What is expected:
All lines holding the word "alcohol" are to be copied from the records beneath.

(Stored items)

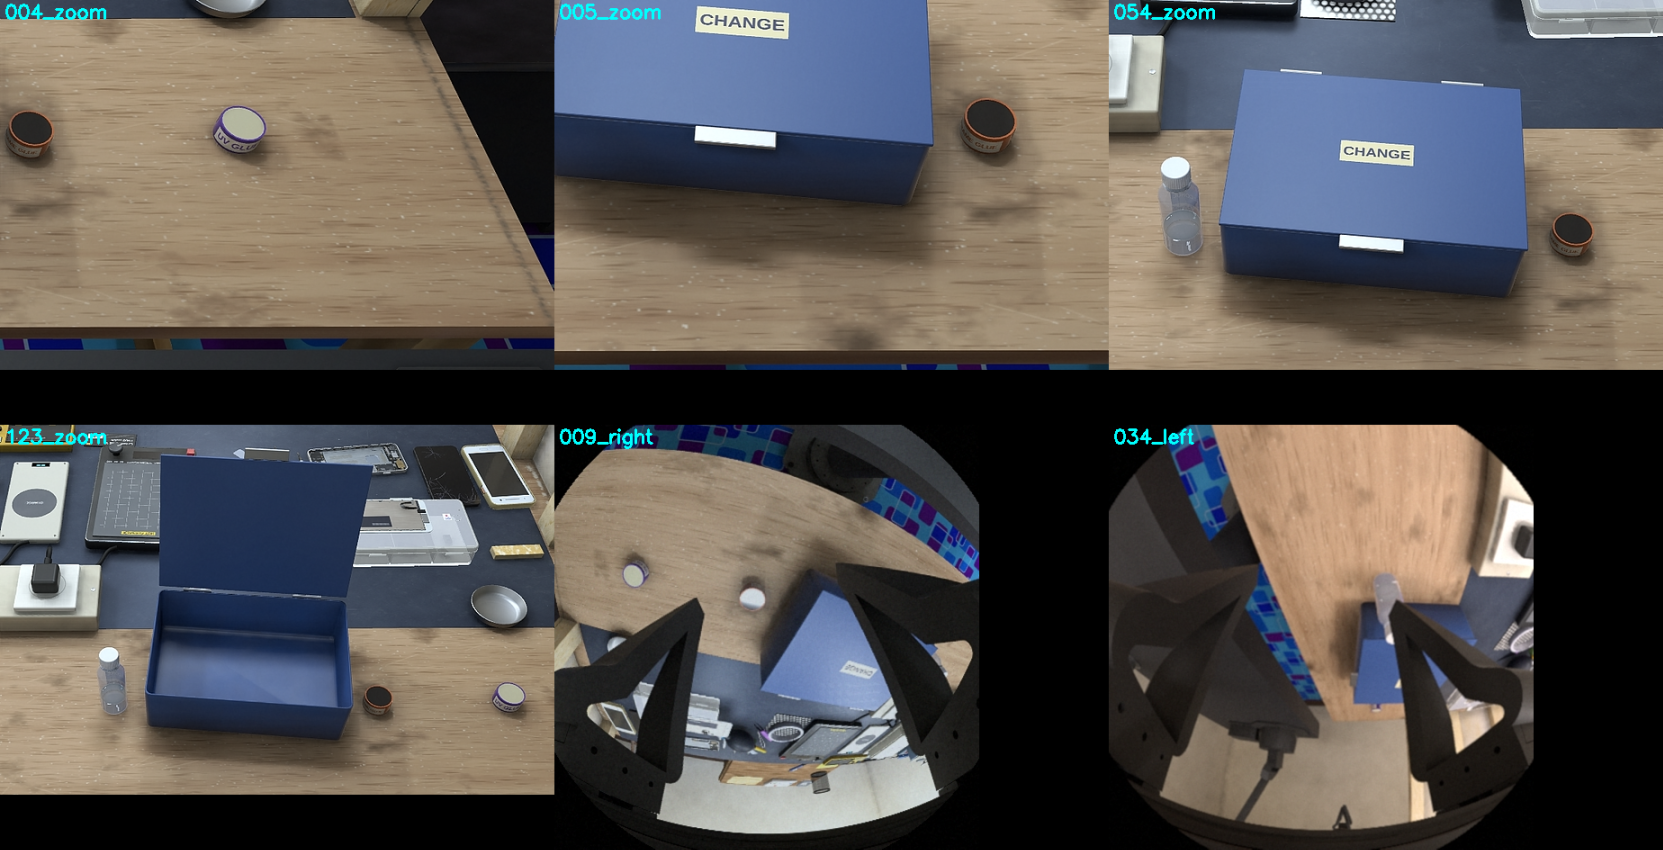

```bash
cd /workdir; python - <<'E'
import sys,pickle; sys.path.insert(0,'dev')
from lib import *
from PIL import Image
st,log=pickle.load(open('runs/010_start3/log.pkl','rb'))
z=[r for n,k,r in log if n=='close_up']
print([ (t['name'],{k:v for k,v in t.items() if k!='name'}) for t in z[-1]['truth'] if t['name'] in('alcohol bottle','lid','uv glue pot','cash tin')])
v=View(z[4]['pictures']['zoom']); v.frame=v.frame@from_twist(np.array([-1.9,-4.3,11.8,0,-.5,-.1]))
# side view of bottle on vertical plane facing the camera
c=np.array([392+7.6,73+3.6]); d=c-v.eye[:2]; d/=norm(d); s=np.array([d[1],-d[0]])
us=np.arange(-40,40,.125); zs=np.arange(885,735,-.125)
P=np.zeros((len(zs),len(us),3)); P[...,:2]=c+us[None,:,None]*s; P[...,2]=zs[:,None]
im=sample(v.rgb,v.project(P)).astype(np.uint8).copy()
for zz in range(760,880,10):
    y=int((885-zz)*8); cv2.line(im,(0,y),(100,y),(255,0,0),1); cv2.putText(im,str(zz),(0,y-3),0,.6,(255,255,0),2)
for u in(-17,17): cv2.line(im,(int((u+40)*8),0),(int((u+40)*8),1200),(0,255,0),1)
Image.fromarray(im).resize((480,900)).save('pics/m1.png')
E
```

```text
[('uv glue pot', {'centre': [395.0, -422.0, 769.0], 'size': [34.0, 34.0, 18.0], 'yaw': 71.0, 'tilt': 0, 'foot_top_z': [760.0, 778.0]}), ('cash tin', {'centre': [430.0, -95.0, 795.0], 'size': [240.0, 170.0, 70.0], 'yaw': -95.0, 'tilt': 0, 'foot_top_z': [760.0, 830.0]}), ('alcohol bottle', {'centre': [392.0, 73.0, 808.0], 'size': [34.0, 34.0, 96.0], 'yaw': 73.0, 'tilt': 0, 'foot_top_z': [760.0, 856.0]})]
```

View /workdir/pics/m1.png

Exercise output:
print([ (t['name'],{k:v for k,v in t.items() if k!='name'}) for t in z[-1]['truth'] if t['name'] in('alcohol bottle','lid','uv glue pot','cash tin')])
[('uv glue pot', {'centre': [395.0, -422.0, 769.0], 'size': [34.0, 34.0, 18.0], 'yaw': 71.0, 'tilt': 0, 'foot_top_z': [760.0, 778.0]}), ('cash tin', {'centre': [430.0, -95.0, 795.0], 'size': [240.0, 170.0, 70.0], 'yaw': -95.0, 'tilt': 0, 'foot_top_z': [760.0, 830.0]}), ('alcohol bottle', {'centre': [392.0, 73.0, 808.0], 'size': [34.0, 34.0, 96.0], 'yaw': 73.0, 'tilt': 0, 'foot_top_z': [760.0, 856.0]})]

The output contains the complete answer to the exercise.